Outside there were tables and chairs scattered about the spacious yard; and a little decorated side yard with more activities for the kids. My kids helped Gary wash the previously unloaded pumpkins up by the greenhouse. (Perhaps more help than he needed?) They had a chicken tractor with a stool the kids were able to climb upon, while Gary opened the roof for them to peek inside at a freshly laid egg. There were several wheel barrows for use in hauling the pumpkins during the "pick your own" season. Since that time was past, Gary encouraged the older kids to give the younger ones rides around the green. The several flower gardens were past their prime, but still held a faded glimpse of the glory they had held a few weeks earlier.


We had a lovely day and a big 'Thank You!" to Gary and Jonna for your warm welcome.

Today was pie making day.
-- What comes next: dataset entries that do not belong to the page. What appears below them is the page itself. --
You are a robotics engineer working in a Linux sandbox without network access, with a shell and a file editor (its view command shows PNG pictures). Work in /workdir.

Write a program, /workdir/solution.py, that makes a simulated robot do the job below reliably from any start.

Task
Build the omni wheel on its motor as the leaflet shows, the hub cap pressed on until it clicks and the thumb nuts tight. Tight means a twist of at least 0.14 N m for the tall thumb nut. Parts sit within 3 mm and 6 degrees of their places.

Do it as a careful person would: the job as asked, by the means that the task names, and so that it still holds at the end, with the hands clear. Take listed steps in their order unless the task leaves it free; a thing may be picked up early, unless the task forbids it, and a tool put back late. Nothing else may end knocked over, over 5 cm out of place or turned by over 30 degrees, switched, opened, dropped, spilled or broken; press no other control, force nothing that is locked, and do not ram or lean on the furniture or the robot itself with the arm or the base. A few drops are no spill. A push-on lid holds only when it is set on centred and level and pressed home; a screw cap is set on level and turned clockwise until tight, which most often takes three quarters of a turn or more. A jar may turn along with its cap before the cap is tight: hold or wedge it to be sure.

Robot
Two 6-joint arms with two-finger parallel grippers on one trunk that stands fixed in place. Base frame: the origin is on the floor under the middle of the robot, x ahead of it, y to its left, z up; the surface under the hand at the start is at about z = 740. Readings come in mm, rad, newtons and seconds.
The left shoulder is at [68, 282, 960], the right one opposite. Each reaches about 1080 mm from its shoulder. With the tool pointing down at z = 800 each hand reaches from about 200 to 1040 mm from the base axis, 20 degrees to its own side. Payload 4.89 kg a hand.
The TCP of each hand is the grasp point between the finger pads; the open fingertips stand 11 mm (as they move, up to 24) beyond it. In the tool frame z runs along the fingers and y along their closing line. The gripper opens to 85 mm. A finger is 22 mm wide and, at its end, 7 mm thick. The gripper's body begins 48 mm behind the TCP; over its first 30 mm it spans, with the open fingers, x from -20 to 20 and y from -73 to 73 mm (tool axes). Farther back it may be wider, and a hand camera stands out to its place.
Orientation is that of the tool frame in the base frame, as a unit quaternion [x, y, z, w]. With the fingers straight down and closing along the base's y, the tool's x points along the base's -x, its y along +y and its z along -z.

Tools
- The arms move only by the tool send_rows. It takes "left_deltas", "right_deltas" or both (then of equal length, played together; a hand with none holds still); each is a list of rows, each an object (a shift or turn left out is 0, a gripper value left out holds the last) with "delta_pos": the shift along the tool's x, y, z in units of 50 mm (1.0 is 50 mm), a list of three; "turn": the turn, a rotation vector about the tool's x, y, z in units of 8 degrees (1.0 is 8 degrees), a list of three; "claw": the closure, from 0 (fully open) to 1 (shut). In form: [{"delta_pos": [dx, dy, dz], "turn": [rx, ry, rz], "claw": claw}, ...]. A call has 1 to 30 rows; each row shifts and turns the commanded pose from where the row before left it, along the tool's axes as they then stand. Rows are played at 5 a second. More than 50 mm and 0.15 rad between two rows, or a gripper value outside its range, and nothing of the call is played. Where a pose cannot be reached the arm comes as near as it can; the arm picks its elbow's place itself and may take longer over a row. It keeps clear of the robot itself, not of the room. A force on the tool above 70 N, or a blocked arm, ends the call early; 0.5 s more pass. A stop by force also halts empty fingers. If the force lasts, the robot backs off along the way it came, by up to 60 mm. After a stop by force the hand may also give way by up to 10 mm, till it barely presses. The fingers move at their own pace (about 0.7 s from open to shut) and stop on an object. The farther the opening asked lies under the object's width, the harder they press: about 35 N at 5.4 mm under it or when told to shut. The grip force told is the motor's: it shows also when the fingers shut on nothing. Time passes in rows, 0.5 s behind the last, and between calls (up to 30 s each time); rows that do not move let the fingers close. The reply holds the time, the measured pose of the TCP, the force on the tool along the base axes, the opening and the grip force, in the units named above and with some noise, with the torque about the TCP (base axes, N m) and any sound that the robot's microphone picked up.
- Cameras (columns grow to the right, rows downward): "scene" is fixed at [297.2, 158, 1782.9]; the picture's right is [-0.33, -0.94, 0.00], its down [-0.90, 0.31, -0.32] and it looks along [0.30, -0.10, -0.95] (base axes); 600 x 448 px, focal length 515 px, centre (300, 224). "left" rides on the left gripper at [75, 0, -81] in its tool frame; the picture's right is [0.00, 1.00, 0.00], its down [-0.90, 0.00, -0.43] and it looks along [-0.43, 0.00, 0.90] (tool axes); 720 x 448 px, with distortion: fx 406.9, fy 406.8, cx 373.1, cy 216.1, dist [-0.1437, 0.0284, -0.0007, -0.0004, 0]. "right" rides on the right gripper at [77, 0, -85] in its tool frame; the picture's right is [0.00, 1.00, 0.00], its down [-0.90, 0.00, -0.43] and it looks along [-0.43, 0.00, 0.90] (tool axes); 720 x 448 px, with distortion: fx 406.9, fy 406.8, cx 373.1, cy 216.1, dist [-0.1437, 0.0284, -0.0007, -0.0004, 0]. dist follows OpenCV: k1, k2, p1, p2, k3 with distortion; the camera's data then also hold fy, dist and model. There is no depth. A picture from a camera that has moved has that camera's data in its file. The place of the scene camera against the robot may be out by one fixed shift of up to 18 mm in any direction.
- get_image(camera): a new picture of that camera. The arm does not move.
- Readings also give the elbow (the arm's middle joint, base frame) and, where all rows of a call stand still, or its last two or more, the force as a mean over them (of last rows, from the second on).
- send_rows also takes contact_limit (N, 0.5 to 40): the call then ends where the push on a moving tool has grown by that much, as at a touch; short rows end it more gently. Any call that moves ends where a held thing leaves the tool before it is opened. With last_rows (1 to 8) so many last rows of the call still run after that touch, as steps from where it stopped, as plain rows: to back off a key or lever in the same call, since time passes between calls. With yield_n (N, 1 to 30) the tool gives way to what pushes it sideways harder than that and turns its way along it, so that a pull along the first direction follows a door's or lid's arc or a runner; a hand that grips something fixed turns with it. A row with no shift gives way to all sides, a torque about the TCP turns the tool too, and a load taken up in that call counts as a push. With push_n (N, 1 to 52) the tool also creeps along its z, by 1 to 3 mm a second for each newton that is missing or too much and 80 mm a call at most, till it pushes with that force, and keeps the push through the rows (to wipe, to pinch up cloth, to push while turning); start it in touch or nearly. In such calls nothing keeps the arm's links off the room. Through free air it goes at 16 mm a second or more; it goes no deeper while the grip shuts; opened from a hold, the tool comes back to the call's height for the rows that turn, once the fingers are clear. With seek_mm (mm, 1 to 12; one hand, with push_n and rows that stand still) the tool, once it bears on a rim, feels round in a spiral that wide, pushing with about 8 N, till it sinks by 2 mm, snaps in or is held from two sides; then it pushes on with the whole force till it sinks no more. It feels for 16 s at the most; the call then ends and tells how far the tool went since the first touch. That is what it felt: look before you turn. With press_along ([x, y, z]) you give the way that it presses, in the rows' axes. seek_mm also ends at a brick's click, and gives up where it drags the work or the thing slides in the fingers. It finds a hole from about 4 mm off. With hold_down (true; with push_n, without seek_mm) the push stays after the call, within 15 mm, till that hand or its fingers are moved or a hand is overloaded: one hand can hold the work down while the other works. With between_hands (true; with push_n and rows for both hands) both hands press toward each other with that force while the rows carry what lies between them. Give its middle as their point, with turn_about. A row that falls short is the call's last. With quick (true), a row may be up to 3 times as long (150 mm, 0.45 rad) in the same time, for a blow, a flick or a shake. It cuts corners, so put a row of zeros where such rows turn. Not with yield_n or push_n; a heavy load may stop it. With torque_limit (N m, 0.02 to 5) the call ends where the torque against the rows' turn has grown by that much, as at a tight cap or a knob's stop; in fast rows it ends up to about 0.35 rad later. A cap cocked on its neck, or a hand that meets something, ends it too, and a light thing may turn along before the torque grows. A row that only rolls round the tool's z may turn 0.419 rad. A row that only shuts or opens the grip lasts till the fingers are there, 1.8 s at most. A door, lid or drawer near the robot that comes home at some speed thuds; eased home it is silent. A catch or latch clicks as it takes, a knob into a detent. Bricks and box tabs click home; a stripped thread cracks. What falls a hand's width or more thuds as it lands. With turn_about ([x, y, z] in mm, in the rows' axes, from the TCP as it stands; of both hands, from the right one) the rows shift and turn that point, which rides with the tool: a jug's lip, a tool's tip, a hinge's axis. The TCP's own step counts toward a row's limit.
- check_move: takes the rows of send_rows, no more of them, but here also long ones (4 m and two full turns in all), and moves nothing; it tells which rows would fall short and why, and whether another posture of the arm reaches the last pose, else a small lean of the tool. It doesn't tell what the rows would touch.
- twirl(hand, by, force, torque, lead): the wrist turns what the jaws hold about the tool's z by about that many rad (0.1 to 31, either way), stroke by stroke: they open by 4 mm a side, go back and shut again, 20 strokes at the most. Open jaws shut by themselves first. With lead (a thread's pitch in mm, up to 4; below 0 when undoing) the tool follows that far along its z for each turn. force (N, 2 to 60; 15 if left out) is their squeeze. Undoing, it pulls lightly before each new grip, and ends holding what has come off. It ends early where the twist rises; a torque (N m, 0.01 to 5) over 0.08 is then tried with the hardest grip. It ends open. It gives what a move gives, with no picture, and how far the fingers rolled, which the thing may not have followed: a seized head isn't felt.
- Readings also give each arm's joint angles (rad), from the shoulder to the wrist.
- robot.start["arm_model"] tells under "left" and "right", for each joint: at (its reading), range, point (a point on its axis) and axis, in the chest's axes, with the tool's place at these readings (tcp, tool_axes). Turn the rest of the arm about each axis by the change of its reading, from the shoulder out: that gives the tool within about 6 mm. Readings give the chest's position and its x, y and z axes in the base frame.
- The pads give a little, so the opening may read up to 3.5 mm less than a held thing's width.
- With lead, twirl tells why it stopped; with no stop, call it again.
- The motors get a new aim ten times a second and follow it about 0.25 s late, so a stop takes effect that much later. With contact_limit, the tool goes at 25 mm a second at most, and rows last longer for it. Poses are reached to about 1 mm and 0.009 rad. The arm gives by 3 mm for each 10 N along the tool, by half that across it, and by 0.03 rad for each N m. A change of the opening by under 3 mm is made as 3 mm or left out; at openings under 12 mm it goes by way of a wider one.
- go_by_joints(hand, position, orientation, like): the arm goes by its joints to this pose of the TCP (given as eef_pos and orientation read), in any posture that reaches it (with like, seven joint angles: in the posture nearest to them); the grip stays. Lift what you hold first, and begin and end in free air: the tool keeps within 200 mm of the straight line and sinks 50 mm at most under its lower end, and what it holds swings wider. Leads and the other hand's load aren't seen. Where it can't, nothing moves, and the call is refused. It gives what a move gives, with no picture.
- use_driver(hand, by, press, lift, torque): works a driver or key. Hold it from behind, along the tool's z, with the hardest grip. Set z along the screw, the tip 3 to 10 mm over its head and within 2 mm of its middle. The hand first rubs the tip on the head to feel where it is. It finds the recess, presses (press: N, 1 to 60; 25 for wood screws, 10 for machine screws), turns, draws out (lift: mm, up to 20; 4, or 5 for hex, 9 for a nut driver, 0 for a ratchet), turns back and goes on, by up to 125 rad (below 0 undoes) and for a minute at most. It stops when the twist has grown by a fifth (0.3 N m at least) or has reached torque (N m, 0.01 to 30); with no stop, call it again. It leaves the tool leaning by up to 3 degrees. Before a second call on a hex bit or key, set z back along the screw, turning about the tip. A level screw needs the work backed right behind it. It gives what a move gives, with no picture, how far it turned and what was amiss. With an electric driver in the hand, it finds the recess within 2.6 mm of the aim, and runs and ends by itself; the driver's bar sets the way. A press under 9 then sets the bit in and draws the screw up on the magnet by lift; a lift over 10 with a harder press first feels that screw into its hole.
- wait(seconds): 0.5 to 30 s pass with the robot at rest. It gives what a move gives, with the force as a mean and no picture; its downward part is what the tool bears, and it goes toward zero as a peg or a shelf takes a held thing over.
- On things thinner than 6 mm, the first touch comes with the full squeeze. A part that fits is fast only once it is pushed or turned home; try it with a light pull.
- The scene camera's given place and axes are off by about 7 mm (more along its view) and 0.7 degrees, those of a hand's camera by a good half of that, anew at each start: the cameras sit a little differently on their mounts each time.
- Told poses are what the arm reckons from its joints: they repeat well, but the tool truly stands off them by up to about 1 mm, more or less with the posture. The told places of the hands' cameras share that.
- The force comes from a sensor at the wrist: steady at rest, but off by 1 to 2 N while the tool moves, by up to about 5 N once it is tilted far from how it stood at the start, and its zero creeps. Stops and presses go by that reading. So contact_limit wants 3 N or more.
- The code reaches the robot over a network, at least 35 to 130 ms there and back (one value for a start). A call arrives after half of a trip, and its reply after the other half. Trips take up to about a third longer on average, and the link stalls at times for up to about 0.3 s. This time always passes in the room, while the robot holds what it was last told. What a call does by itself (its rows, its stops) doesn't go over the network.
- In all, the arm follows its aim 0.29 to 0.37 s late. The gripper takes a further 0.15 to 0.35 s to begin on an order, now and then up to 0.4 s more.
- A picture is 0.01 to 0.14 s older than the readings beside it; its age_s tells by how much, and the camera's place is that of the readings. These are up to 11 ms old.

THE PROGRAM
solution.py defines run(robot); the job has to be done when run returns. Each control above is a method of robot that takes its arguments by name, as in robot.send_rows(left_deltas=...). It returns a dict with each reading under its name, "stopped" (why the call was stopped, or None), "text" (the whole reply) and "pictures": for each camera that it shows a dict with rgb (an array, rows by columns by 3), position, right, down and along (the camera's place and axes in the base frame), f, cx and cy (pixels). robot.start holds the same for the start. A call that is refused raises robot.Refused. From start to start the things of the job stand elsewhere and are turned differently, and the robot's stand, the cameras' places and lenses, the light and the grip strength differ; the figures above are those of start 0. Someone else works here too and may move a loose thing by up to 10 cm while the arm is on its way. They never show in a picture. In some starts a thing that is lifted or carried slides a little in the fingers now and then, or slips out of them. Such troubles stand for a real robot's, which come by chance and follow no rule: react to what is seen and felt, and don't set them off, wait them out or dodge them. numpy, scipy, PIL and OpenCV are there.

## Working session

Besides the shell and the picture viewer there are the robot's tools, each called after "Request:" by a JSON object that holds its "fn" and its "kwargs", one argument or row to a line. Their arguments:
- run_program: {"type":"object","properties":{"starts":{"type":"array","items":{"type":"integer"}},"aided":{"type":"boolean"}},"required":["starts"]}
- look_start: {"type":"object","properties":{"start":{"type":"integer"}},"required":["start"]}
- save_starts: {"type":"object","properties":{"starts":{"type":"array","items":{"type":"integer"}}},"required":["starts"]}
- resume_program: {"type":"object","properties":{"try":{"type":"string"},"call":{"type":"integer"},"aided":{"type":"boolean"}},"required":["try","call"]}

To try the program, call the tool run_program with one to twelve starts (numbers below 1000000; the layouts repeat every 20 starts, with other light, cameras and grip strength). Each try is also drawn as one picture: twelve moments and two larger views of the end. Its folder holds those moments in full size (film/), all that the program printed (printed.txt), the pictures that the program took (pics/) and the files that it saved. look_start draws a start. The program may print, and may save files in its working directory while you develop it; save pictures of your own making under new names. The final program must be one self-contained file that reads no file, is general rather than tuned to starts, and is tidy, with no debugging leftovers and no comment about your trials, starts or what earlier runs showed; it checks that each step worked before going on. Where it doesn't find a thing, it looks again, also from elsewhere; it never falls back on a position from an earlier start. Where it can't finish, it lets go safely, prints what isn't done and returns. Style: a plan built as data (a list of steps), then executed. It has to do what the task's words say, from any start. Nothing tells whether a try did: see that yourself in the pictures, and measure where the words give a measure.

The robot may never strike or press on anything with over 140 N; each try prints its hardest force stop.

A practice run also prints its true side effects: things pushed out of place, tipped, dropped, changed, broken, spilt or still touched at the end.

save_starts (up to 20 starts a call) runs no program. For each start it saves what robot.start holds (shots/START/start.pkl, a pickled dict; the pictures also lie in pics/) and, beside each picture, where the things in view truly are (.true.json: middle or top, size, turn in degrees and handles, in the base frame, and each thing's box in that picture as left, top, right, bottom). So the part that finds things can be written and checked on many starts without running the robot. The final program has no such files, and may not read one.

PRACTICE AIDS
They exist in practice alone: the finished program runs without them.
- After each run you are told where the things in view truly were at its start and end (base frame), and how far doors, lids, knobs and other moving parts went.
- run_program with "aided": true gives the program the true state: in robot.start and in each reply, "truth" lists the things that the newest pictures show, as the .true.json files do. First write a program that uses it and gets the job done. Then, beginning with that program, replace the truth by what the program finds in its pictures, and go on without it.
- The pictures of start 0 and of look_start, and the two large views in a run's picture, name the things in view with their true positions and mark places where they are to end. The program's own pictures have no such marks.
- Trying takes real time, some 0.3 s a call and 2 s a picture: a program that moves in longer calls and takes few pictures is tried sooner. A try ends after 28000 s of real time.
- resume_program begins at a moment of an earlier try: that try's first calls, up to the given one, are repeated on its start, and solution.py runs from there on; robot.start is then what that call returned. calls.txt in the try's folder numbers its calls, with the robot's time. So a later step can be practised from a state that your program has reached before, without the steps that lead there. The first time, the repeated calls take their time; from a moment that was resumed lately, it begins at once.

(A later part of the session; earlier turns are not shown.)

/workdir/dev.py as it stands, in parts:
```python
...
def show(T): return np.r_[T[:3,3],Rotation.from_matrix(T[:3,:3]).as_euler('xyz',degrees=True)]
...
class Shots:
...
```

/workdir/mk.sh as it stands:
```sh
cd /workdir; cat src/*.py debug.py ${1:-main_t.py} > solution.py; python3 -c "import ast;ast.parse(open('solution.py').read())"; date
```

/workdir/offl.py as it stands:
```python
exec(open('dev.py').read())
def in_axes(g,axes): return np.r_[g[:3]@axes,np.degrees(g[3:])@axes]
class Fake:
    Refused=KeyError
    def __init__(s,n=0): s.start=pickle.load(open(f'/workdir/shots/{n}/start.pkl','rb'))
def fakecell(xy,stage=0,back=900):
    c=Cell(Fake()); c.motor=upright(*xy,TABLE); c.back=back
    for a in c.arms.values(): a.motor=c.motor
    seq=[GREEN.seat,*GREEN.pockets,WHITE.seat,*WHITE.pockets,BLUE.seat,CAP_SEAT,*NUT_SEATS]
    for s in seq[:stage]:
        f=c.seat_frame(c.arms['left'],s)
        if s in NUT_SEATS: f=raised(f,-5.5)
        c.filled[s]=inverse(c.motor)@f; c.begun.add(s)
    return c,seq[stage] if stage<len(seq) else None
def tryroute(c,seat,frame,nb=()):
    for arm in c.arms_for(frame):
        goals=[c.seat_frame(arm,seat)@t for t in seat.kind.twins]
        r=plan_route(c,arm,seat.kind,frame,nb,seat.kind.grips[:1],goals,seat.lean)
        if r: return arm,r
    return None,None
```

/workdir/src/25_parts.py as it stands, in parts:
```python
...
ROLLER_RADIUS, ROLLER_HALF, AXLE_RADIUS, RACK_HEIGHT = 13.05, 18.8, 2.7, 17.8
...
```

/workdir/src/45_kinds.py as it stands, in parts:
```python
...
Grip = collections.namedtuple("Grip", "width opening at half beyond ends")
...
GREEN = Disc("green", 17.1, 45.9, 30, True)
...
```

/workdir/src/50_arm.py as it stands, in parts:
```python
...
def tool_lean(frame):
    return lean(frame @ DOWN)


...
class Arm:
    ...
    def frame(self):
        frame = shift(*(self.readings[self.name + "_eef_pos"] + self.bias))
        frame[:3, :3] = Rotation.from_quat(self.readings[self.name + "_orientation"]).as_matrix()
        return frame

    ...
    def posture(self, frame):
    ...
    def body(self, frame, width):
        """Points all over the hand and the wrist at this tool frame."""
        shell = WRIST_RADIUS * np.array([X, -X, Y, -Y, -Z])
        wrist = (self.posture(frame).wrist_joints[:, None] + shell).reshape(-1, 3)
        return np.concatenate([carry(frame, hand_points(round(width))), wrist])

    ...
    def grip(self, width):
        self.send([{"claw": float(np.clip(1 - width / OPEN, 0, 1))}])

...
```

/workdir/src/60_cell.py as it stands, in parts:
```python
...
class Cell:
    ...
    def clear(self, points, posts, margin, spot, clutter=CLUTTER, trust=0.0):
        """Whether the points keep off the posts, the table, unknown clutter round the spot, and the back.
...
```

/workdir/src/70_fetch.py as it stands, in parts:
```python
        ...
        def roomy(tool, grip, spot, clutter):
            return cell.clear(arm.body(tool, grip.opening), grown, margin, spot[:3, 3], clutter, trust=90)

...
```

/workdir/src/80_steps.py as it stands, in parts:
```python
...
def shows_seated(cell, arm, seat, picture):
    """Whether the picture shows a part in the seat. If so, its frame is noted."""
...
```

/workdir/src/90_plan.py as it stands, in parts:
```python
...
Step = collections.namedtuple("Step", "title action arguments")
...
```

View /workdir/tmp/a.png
We actually made pie. I wanted to take advantage of Joe being gone to make a real live wheat crust pie. Sometimes I like to teach my kids how "normal" people bake. Unfortunately we were out of wheat flour, so we ended up doing the gluten free crust after all. Am I ever glad we were limited to that option. Flour everywhere! We made an apple and a pumpkin pie. One of the pumpkins we used was a white pumpkin Clara had bought by herself at the orchard for the expressed purpose of learning how to make a pumpkin pie. The other was also a white one, from our friend, Laura. Clara had baked them and scooped out the meat on Monday. She made the crusts today, so Elsie was in charge of the fillings. Sophie, Clara, and Elsie all helped with the peeling and cutting of the apples.


We had enough apples to freeze filling for another pie, and filled two four-cup containers of pumpkin to freeze. I was hoping to make a batch of green tomato mincemeat from the apples also, but gradually, since Friday, the bag of apples has dwindled. Funny how that works, isn't it?

We all helped with rolling out the crusts. This is always a learning process, since I haven't yet found a gluten free pie crust I like. Each combination of flours and oils and eggs has slightly different properties. Sometimes they fall apart, sometimes they stick, sometimes we give up on rolling entirely and end up pressing the crust into the dish with our fingertips.

I think this will be a good recipe. I forgot to cover the edges half way through, so they got a little darker than I'd prefer. I think next time I'll cut the amount of fat by at least a third. It was very sticky and I didn't even add any of the water the original recipe called for. I noticed some of the recipes call for cold fats. Perhaps that would make it less sticky.

I used a recipe from Gluten Intolerance Group. I adapted it a bit. You can check out the link to see the original recipe. I tripled the recipe and had enough for three crusts and three for the freezer. There was even extra to cut off the edges to bake as pie crust cookies. Follows is what we did.
Ingredients
1 cup white sorghum flour
3/4 cup potato starch
1/2 cup tapioca starch
1 Tbsp sugar
1/2 tsp salt
1/4 tsp xanthan gum
1/2 cup fat (I used a combo of lard and coconut oil)
4 ounce cream cheese
2 eggs
1 tsp vanilla (oops, I just noticed we missed this.)
  1. Combine dry ingredients. Cut in shortening and cream cheese with pastry cutter until the size of peas.
  2. Add eggs, vanilla, and water. Stir into flour mixture until smooth.
  3. Form 2 or 3 balls. We rolled them out on heavily floured foil. We tried at first without the flour and they stuck like nuts. The parts that didn't stick just broke apart. But with the heavy flouring, they rolled out nicely, and dropped nicely onto the pie plates. They still were a bit crumbly at the edges, but with a little coaxing, we got the pies to look pretty nice.
  4. Makes two 9-inch deep dish pie crusts or three 8-inch pie crusts. Bake as you would for the fillings you choose.
In order to tie up our How to Make an Apple Pie... study, we still plan to make salt and sugar crystals, and incorporate some kind of art. All in all a "fruitful" unit.

1 comment:

madhenmom said...

What a lovely time you all must have had at the orchard. I'm glad you were able to get your pie making in. That reminds me, I have a few pie pumpkins I need to cook up.